Le jour des défunts
La coutume est telle que la Toussaint est célébrée ici depuis la veille par les catholiques et toutes les autres religions qui commémorent leurs proches disparus. Les familles se rendent donc dans les cimetières y déposer des fleurs, comme le veut la tradition sur les tombes, les fosses enjolivées de conques de lambis, pour illuminer les sépultures de ceux qui sont partis au Pays d'Abolay, Basile en créole, rejoindre Man Moun au Royaume des morts, ces manières créoles de dire la Camarde comme on dit en français, sans la nommer sans doute, pour ne pas la rencontrer, elle non plus. C’est un vrai lieu de rendez-vous des familles. Des vendeurs ambulants sont dans la place, on pourra se procurer des bougies, des allumettes, de l’eau auprès de ces dépanneurs, au cas où. Ils vendent de moins en moins de fleurs naturelles, en prévention des proliférations de moustiques, et des fleurs artificielles les remplacent. Le maire a pensé mettre du sable à disposition de ses électeurs. Les marchandes de pistaches, elles, ne ratent pas l’occasion de rappeler que bien au chaud dans les cornets, leurs marchandises sont bien grillées. Le 2 novembre, jour des morts, c’est aussi le jour où les patates douces doivent être plantées. La lune est favorable, dit-on en prétexte, mais c’est surtout pour continuer de respecter la croyance que l’on n’avoue pas, qui dit qu’elles sont sous terre comme les morts, donc ce jour leur est favorable.

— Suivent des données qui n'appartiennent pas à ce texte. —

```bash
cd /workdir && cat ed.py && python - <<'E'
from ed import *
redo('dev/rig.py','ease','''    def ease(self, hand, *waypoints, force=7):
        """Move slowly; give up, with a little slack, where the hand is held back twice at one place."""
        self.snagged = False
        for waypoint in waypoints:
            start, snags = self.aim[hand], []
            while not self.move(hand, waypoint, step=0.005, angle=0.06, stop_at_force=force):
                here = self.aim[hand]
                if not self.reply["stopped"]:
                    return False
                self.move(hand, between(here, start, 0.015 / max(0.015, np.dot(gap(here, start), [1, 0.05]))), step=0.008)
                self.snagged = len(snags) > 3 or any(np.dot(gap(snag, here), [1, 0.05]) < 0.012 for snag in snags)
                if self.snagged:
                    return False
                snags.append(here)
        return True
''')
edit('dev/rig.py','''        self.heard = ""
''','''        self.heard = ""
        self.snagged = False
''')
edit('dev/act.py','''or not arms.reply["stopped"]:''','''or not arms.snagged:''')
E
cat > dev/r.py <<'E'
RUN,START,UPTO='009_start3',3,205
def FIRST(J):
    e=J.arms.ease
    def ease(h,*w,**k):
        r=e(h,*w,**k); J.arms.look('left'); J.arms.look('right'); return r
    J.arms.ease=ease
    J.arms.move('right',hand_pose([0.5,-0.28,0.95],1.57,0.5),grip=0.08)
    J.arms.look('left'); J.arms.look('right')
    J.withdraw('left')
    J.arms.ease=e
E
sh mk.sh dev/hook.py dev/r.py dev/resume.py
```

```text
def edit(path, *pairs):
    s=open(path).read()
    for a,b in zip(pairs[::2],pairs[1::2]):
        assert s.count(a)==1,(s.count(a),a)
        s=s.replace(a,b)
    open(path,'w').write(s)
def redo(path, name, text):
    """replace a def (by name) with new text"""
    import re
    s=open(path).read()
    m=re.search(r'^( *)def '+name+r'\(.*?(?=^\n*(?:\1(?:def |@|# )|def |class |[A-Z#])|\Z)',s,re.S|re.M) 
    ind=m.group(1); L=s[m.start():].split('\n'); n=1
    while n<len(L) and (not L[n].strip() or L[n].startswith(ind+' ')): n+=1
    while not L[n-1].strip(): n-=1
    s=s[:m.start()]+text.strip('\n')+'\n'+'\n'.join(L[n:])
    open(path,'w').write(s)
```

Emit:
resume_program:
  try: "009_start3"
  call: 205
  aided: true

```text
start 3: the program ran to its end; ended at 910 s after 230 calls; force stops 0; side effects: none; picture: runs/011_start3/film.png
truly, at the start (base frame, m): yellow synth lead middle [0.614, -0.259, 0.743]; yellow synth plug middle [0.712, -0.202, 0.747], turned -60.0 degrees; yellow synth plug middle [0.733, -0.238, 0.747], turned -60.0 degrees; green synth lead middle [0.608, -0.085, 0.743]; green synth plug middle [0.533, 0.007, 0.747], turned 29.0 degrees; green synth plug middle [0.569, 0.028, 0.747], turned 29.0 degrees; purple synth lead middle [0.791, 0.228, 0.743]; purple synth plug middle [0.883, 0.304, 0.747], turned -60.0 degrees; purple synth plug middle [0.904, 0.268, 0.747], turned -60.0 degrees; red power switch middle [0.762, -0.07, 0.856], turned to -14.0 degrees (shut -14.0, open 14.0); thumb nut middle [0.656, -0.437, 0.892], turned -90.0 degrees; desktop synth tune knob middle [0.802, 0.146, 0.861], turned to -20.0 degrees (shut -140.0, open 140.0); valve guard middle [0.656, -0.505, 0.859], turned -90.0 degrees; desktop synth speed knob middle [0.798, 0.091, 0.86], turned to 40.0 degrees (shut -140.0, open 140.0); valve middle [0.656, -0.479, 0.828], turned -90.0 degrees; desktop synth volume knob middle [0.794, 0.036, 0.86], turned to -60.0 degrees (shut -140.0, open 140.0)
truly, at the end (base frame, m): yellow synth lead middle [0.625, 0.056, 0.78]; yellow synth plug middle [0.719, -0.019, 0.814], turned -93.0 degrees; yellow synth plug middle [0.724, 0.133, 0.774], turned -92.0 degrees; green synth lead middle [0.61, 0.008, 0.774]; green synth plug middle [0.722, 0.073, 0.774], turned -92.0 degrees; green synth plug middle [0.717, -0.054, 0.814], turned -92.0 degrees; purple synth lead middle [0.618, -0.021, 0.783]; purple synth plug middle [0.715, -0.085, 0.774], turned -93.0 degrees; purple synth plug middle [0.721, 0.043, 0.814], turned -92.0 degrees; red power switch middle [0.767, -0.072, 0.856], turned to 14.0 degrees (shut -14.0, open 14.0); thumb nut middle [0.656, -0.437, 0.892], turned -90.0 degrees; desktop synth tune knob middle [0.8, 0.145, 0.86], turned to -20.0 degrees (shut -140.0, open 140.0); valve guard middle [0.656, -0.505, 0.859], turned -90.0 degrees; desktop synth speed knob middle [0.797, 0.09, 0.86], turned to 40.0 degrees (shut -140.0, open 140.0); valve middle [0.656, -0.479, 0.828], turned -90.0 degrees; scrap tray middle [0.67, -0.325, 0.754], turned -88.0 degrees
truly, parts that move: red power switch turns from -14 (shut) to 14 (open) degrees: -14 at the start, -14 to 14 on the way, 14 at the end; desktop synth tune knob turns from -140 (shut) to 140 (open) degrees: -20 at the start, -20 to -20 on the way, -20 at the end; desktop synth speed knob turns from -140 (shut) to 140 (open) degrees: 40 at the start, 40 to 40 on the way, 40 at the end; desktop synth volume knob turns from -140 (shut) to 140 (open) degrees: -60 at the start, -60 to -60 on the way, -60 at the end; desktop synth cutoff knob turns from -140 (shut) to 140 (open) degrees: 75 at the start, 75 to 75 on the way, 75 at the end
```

Pratiques sociales du nettoyage des tombes
Une semaine avant la Toussaint, les nettoyeurs de tombes viennent les décrasser. Ce sont leurs petits djobs annuels « de nettoyeurs de tombes ». Il parait depuis peu qu’avec la modernité et dans certaines communes, « l’emploi » s’est organisé, le fossoyeur est devenu l’actionnaire principal qui s’occupe de démarcher auprès des familles « empêchées » qui le payent et c’est lui qui délègue les petites mains pour faire le djob. Il va les rémunérer après avoir retenu sa caution.
Qui pourra mieux que Marie-Line Ampigny nous dépeindre l’ambiance ? : « C'était plaisir, oui, plaisir de voir brûler nos « blan-balenn », nom créole des bougies, dans l'attente fébrile, oui, surtout dans l'attente des duels de boule faite de cire chaude dite « caca-bougies » qui coulait telles des larmes de cire, objet de nos désirs. […] C'était à qui pourrait lancer son boulet, que nous réalisions tout brûlant. Nous honorions ainsi nos morts, grand-père, grand-mère, dont nous ne connaissions que le prénom, nos : frère, sœur, père, mère, trop tôt partis rejoindre le Pays des gens sans chapeau. La famille se recueillait et les enfants s'amusaient heureux de jouer à lancer leurs balles dans la joie. Les bougies suintent en vrac sur le marbre grisâtre des tombes. Ma récolte est abondante. Je cours rejoindre mes vaillants soldats. […] On doit tirer sur tout ce qui bouge. Ceux des quartiers sont contre nous… […] Voilà les parents qui nous appellent. […] C'était jour de sales farces d'enfants qui s'entraînaient au jeu du tir de précision, mais, de nos jours, derrière les verres, les bougies sont, pour la plupart, protégées elles aussi. Elles brûlent, et s'usent, indifférentes aux yeux de nos enfants qui ont les leurs rivés sur des consoles sans âme, ou des portables qu'ils vénèrent fébrilement, devant les tombes des aïeux qui puisque désormais muets, ne peuvent plus montrer leur désapprobation. […] Le cimetière va fermer […] On quitte la cité illuminée de bougies ». In D’étranges rumeurs Éditions Orphie, 2013.
Dans la nuit le cimetière illuminé redonne, sur des kilomètres à la ronde, instantanément vie à ceux qui y reposent. Nous avons heureusement perdu cet attrait assez singulier que les enfants lanceurs de suie de bougie portaient à ce jour. Quant aux lambis dont les conques symbolisent le retour ultime à l’Afrique ancestrale, leur pêche est depuis interdite. Plus de fleurs d'hortensias non plus, pour cause de moustiques, on est obligé de leur préférer... celles qui fleurissent en plastique, avec elles on est tranquille.